И на подносе, честь-честью, Архипушкин внес закупоренную крепко и залитую с горлышка черным сургучом кубастую бутылку старого меда.

К распитию этой бутылки подошел и Протазанов. Не зная еще, как настроен Татаров, он сказал неожиданно для Гильчевского:

— По всем данным и выкладкам понесем мы в этом деле очень большие потери.

— Вы думаете? — спросил Добрынин, про себя, конечно, вполне с ним соглашаясь, а Татаров поддержал уверенно:

— Только слепой этого может не видеть.

Гильчевский делал вид, что очень занят тем, как Архипушкин отбивает черенком складного ножа со штопором сургуч, потом стал следить, правильно ли, не вкось ли он вводит в пробку штопор. Но вот зажал он бутылку между колен, сделал страшное лицо — глаза навыкат, даже покраснел от натуги, и наконец, точно пистолетный выстрел раздался, из горлышка показался дымок.

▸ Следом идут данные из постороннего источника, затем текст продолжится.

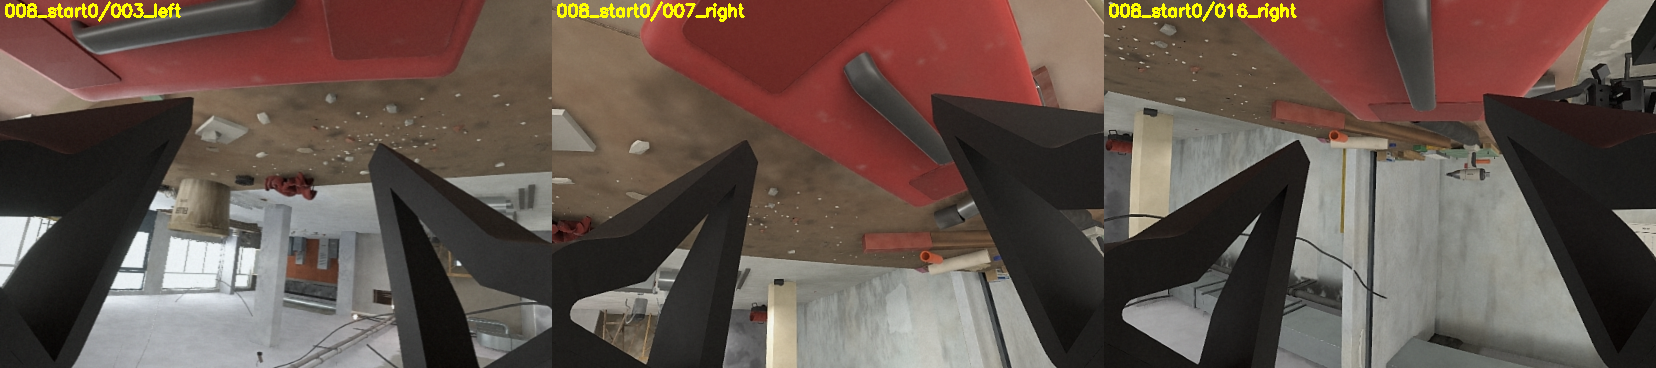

— Дым столетий! — возбужденно вскрикнул Гильчевский. — Ну-ка, содвинем бокалы! (Архипушкин очень проворно и умело налил меду в стопки.) За полную удачу завтрашней операции, господа!

"Содвинули бокалы", но все, как по команде, сначала пригубили, переглянулись, качнули головами и только после всего этого медленно стали втягивать густую хмельную душистую влагу.

— Д-да, это — напиток! — сказал Добрынин, на котором остановил спрашивающий, блестящий возбуждением взгляд Гильчевский.

— Да, конечно, — немногословно хотя, но с явным одобрением напитку поддержал его и Татаров, а Протазанов продекламировал:

— В старину живали деды веселей своих внучат!

— Живали-то живали, а что же они жевали? — подмигнул Архипушкину Гильчевский и усадил всех за стол.

За столом он был очень оживлен, как студент, получивший на экзамене даже от самого придирчивого профессора отличную отметку: он видел, как постепенно расходится то, что отягощало лучшего из его полковых командиров, и он становится веселее и разговорчивей.

А на Протазанова, которому вздумалось во второй раз высказаться по поводу больших потерь, какие ожидают дивизию, он даже прикрикнул:

— Да что вы раскаркались, не понимаю! Разве мы одни будем форсировать Стырь? А десятая дивизия? Ведь она получила понтоны и гораздо раньше нас на том берегу очутится! Какие же особенные потери? Надо только почаще справляться, как у них там идет дело и будет идти дальше; также и со сто пятой дивизией держать связь. Фронт всего корпуса, фронт шириною в семнадцать верст, двинется вдруг сразу на этих каналий, — и что же вы думаете, что они устоят? Такого лататы зададут, что только держись! Только бы конницу, конницу чтобы вовремя вызвать, — э-эх!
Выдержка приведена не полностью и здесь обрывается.